4. A vacuum power dehydrator according to claim 3, wherein: the single end of the vacuum negative pressure roller (28) is provided with a distribution head (39), the vacuum negative pressure pipe (34) only penetrates out from the single end of the vacuum negative pressure roller (28), and the vacuum negative pressure roller (28) is divided into two groups, and the lengths of the two groups are different.

5. A vacuum power dehydrator according to claim 3, wherein: the double ends of the vacuum negative pressure rollers (28) are provided with distribution heads (39), the vacuum negative pressure pipes (34) penetrate out from the double ends of the vacuum negative pressure rollers (28), and the end parts of the vacuum negative pressure pipes (34) and the communication surfaces of the liquid collecting grooves (42) are located on the same plane.

6. A vacuum power dehydrator according to claim 3, wherein: the double ends of the vacuum negative pressure roller (28) are provided with distribution heads (39), the vacuum negative pressure pipe (34) penetrates out from the double ends of the vacuum negative pressure roller (28), and the communication surfaces of the end parts of the vacuum negative pressure pipe (34) and the liquid collecting groove (42) are respectively positioned on two planes.
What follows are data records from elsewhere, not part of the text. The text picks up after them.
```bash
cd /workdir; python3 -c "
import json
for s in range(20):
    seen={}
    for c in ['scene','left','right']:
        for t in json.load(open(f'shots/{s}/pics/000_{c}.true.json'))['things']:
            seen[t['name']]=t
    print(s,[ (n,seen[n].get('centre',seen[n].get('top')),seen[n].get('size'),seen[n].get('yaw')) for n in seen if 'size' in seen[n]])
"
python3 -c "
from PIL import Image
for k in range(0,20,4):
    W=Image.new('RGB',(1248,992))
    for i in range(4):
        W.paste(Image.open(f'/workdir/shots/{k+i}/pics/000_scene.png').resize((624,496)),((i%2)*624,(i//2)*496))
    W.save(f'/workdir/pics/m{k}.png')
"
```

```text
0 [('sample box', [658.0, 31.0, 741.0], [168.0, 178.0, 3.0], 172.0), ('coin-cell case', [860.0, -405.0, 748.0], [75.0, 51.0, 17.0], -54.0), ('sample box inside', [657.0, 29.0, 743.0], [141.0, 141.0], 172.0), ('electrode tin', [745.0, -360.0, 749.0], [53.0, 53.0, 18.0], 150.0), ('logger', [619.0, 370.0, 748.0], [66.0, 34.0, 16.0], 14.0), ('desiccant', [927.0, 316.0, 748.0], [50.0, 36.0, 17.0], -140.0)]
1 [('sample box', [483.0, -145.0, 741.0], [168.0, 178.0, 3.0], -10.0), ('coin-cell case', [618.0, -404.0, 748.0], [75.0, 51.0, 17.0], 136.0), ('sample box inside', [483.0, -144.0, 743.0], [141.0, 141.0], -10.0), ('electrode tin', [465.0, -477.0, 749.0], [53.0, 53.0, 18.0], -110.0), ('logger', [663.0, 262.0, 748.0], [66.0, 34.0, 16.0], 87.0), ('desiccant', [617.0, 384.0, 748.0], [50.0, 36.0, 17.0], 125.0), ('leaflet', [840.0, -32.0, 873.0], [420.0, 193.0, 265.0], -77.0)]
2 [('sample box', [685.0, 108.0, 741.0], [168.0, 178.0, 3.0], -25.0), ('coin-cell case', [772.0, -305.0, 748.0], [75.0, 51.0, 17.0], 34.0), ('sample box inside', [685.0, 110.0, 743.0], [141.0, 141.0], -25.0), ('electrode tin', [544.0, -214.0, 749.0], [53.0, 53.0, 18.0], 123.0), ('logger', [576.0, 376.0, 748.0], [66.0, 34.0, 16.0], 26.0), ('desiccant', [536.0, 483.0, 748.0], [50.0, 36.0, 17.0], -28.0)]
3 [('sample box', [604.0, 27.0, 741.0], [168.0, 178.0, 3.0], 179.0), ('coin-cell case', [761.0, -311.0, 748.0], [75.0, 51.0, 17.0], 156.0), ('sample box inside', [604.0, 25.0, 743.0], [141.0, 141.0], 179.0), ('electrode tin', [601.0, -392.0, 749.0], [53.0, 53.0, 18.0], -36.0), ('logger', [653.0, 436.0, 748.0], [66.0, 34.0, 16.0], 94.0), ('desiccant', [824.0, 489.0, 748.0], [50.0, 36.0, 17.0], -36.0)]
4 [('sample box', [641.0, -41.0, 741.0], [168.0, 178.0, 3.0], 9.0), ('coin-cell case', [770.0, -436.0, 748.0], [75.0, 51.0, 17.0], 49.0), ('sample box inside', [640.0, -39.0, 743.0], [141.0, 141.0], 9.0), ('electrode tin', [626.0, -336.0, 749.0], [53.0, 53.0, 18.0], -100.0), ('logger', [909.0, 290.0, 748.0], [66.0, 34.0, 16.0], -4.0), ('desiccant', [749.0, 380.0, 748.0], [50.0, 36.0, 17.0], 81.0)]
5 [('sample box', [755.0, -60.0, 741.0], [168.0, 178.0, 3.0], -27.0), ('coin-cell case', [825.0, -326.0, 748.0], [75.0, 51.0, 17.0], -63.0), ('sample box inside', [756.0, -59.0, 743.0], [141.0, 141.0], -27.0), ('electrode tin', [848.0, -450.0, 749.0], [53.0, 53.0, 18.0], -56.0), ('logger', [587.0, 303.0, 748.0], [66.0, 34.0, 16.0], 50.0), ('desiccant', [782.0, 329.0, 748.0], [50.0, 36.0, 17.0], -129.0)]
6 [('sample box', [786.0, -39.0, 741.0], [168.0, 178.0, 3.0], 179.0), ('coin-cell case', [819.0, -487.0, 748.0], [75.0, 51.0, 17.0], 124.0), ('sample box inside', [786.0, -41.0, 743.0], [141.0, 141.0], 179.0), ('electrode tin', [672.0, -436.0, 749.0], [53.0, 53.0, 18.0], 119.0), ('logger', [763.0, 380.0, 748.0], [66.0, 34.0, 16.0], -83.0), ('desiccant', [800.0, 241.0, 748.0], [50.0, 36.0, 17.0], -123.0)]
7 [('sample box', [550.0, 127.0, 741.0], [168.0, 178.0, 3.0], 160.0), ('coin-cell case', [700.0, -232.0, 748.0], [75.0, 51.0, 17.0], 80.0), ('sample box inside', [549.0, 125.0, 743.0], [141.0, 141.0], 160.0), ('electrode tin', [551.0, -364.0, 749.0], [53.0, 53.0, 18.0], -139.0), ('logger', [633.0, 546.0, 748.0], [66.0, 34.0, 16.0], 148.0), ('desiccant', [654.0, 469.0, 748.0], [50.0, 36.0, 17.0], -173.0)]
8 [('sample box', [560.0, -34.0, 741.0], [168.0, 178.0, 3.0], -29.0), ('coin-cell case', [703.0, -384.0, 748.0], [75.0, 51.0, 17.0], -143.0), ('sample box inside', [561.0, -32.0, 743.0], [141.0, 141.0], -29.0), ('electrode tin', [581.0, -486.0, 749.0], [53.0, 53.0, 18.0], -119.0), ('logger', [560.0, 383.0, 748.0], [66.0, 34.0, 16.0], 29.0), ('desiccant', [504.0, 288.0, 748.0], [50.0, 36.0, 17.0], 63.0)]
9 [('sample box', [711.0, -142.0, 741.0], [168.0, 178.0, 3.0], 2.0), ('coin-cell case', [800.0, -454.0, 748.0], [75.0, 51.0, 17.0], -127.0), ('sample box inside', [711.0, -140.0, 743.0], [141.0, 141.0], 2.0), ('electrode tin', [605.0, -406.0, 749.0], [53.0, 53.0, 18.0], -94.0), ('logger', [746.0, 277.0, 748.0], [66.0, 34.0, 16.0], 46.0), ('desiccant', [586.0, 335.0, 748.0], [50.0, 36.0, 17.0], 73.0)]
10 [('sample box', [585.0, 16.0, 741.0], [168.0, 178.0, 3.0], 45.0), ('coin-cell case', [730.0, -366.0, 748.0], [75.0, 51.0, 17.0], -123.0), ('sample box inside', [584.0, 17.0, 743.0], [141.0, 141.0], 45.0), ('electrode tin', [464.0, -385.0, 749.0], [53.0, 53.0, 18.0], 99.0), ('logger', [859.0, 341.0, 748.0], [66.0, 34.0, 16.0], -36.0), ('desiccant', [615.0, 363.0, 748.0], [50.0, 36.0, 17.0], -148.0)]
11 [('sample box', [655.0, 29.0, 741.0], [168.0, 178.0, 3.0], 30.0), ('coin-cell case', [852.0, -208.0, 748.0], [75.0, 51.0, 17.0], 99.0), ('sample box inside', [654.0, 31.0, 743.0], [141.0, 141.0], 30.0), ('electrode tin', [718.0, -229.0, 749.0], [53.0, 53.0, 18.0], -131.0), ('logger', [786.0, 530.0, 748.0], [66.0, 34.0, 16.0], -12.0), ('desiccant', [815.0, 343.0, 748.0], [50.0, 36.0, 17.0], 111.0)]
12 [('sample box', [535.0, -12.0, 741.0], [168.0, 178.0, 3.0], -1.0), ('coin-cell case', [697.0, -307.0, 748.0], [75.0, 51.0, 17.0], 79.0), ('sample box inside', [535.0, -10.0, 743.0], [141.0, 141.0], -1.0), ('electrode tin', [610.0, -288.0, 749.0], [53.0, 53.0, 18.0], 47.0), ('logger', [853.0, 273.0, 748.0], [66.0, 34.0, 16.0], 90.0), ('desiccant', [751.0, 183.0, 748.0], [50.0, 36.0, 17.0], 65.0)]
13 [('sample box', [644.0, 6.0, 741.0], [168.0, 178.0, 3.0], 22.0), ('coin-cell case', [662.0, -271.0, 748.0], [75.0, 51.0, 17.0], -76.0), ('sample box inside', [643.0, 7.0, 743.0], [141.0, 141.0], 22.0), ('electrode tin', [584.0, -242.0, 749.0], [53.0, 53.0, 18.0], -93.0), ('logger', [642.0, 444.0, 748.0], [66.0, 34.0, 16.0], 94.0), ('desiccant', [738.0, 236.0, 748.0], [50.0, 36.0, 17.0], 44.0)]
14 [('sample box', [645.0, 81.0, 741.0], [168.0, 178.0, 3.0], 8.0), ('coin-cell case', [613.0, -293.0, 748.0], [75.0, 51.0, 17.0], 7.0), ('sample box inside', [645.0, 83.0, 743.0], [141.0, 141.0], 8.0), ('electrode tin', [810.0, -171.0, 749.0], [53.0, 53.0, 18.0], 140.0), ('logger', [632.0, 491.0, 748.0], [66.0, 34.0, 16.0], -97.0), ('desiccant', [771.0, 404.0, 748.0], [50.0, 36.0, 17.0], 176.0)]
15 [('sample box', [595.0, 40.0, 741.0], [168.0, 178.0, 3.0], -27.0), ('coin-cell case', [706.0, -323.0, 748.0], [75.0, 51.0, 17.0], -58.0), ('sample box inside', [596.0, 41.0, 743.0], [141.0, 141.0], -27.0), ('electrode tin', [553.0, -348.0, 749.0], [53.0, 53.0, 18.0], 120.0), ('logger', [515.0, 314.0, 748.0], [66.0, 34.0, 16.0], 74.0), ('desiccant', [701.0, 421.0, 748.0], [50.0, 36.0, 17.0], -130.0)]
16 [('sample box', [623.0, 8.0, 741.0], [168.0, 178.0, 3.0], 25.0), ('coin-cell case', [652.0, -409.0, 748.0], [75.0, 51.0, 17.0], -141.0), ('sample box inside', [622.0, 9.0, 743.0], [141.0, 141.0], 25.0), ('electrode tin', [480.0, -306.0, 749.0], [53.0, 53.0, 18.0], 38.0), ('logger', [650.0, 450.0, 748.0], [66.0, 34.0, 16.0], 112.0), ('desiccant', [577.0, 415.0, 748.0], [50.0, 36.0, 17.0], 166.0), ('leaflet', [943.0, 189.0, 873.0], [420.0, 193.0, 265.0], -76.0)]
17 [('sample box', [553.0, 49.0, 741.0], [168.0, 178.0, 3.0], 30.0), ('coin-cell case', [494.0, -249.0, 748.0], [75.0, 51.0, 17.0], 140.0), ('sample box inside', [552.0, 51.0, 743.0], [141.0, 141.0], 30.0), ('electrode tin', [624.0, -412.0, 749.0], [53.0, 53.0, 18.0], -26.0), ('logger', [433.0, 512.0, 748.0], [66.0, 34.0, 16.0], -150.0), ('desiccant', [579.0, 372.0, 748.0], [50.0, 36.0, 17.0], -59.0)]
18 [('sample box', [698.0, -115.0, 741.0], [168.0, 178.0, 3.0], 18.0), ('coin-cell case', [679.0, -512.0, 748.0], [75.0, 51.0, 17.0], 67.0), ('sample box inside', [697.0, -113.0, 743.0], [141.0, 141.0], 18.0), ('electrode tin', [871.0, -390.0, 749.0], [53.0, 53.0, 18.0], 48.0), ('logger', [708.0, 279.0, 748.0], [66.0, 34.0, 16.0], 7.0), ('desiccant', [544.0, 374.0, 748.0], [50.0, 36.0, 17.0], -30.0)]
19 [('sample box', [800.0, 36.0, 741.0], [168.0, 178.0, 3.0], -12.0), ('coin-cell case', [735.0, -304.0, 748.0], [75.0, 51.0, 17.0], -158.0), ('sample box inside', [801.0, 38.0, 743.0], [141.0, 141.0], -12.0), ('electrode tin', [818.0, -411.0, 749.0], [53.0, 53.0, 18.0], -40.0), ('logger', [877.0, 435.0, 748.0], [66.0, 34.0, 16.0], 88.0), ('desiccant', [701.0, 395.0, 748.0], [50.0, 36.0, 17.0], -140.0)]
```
7. A vacuum power dehydrator according to claim 3, wherein: the distribution head (39) is provided with a vacuum groove (48), and a vacuum tube communicated with the vacuum groove (48) is arranged on the outer side of the distribution head (39).

8. A vacuum power dehydrator according to claim 2, wherein: the powerful dehydration mechanism (27) further comprises a tensioning air bag (43), a swing arm (44), a first extrusion roller (46) and a second extrusion roller (47), wherein the tensioning air bag (43) is arranged on the frame, one end of the swing arm (44) is connected with the tensioning air bag (43), the other end of the swing arm is hinged with the frame, the first extrusion roller (46) is arranged at the lower end of the swing arm (44), the second extrusion roller (47) is fixedly connected to the frame, and an extrusion gap for passing through an upper filter belt (17), a lower filter belt (30) and materials is reserved between the first extrusion roller (46) and the second extrusion roller (47).

9. A vacuum power dehydrator according to claim 2, wherein: the frame is provided with an upper scraping plate (22) and a lower scraping plate (23) which are in contact with the upper filter cloth and the lower filter cloth respectively.

10. A vacuum power dehydrator according to claim 2, wherein: the machine frame is provided with an upper automatic tensioning roller (12) and a lower automatic tensioning roller (12), the machine frame is hinged with an upper tensioning cylinder (15) and a lower tensioning cylinder (31), a piston rod of the upper tensioning cylinder (15) is hinged with the upper automatic tensioning roller (12), and the lower tensioning cylinder (31) is hinged with the lower automatic tensioning roller (12).